On the one hand, there is the model that prevails mainly in Germany and Japan, where industry is supported by banks that are almost omnipotent, and this economic whole receives the support of the state machine, with the links between politicians and business being extremely strong. It is more or less a continuation of the structures put in place in the 19th century based on the universal bank.

This is a game at which the US is a loser. Therefore the US ruling class much prefers its own Anglo-Saxon model of development: ie, the supply of the necessary funds by financial markets (above all stock markets), which supply the funds needed for accumulation and are available more or less throughout the world. The US therefore uses all its power, including its state [military] power, to impose this method on the whole world.

These endeavours have been greatly helped by the fall of the USSR, which gave free rein to Washington, and by the creation of the WTO, which simultaneously sanctified free trade in commodities while at the same time defending intellectual property rights, to the advantage of existing multinationals.

With this ‘globalisation’, the German and Japanese models [being largely circumscribed by their countries’ respective frontiers] were at a disadvantage. Of course, companies like Toyota and Honda came out all right. But the mighty Japanese mechanism for accumulation is at a disadvantage. It is not designed for overseas operations. Its credit establishments were driven to the edge of bankruptcy by the bursting in 1989 of another bubble, affecting both financial and real property assets, that was specific to Japan. In order to avoid failure they were obliged to merge. Today, there are only three large banking groups in the archipelago: SMBC, Mizuho and MUFG.

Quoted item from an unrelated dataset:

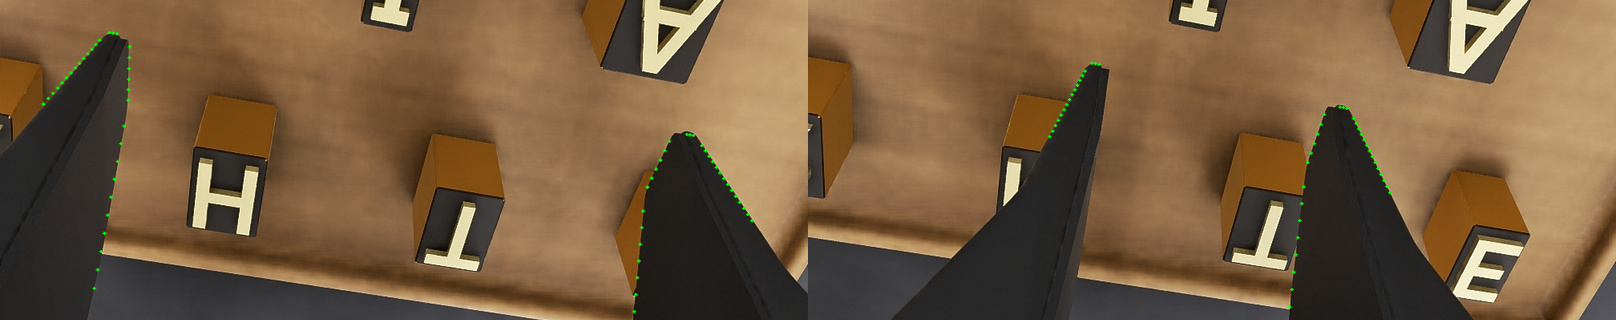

Financial problems also shook Germany. The Dresdner Bank was taken over in 2002 by Allianz, before being resold in August 2008 to one of the other banking giants, the Commerzbank, which was itself obliged by the European Commission to offload half its assets when it had to receive support from the state to avoid bankruptcy. As for the Deutsche Bank, it gradually transformed itself into a strictly financial institution, abandoning its direct influence over German industry.

Financial development over the last few years has been penalising firms, especially banks, that keep hold of their stocks and shares rather than speculating on their rise and fall.

Today, the US, which once lagged behind Germany and Japan as regards competitiveness, has opted for a finance capital formula that can certainly be described as ‘hard’, ie, for autonomous markets where speculation is welcome and where today’s profits are snatched at the expense of the future, because what matters is one’s stock exchange valuation, ie, values which incorporate expected future profits.

Finance capital made in Germany or Japan cannot do the trick, quite simply because in the short term it cannot accumulate as fast. This is why it is in decline and is giving way to the financial domination of the American system …

In the 19th century, too, it was the countries that needed to catch up with globally more profitable British companies that sought support from banks and brought about the development of what became the finance capital of the time. In his analysis of the financial structure of capitalism worldwide, Pierre Grou stresses: “The special problem of control that arose at the end of the 19th century is that relating to the later-developing capitalisms of Germany, Russia, Belgium, the US – where industry needed the banks in order to be able to finance the accumulation of capital, with British industrialisation as their common model.”

It is they who in the end imposed the system of finance capitalism on the whole planet. And British capitalism was eventually overtaken, since it did not have enough companies with sufficient concentration of capital to compete with the American or German companies and others.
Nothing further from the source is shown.